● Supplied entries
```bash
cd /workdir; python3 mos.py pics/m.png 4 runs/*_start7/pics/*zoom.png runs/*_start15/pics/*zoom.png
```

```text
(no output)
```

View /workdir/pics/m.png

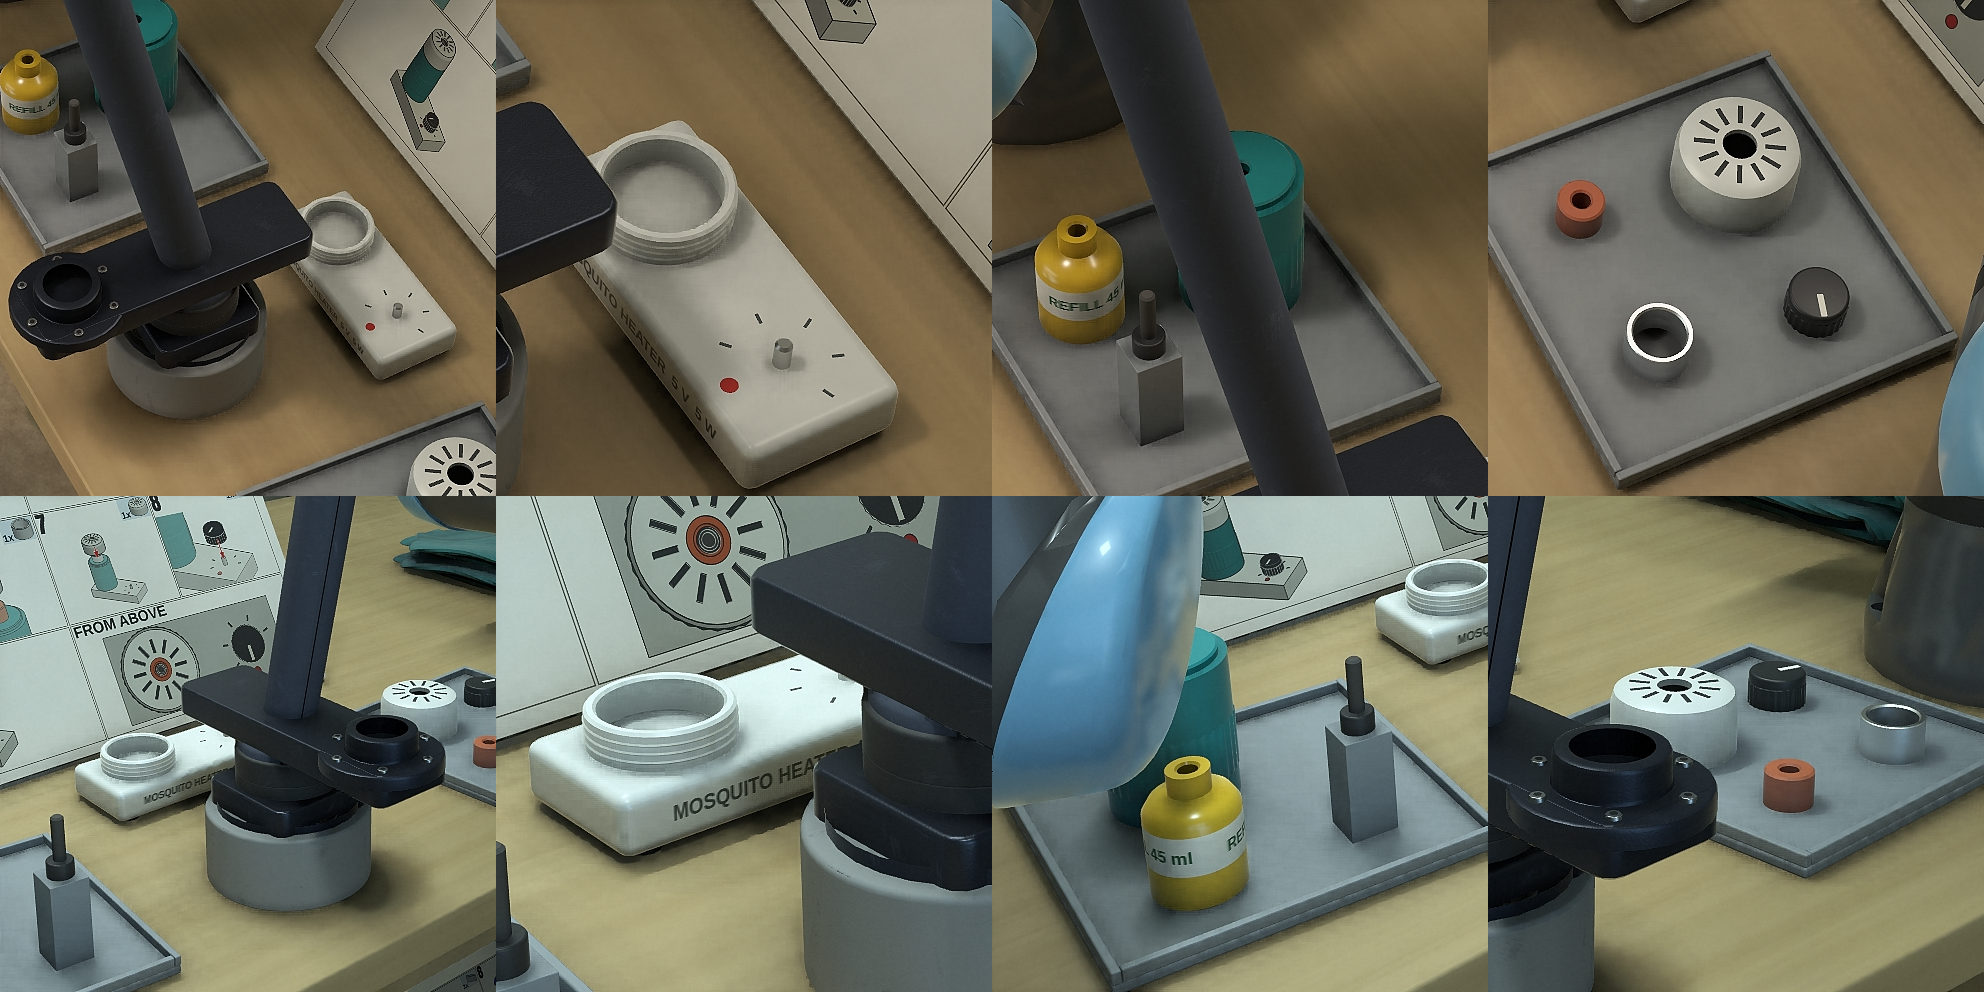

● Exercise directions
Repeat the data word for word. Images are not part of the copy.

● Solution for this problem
```bash
cd /workdir; python3 mos.py pics/m.png 4 runs/*_start7/pics/*zoom.png runs/*_start15/pics/*zoom.png
```

```text
(no output)
```

View /workdir/pics/m.png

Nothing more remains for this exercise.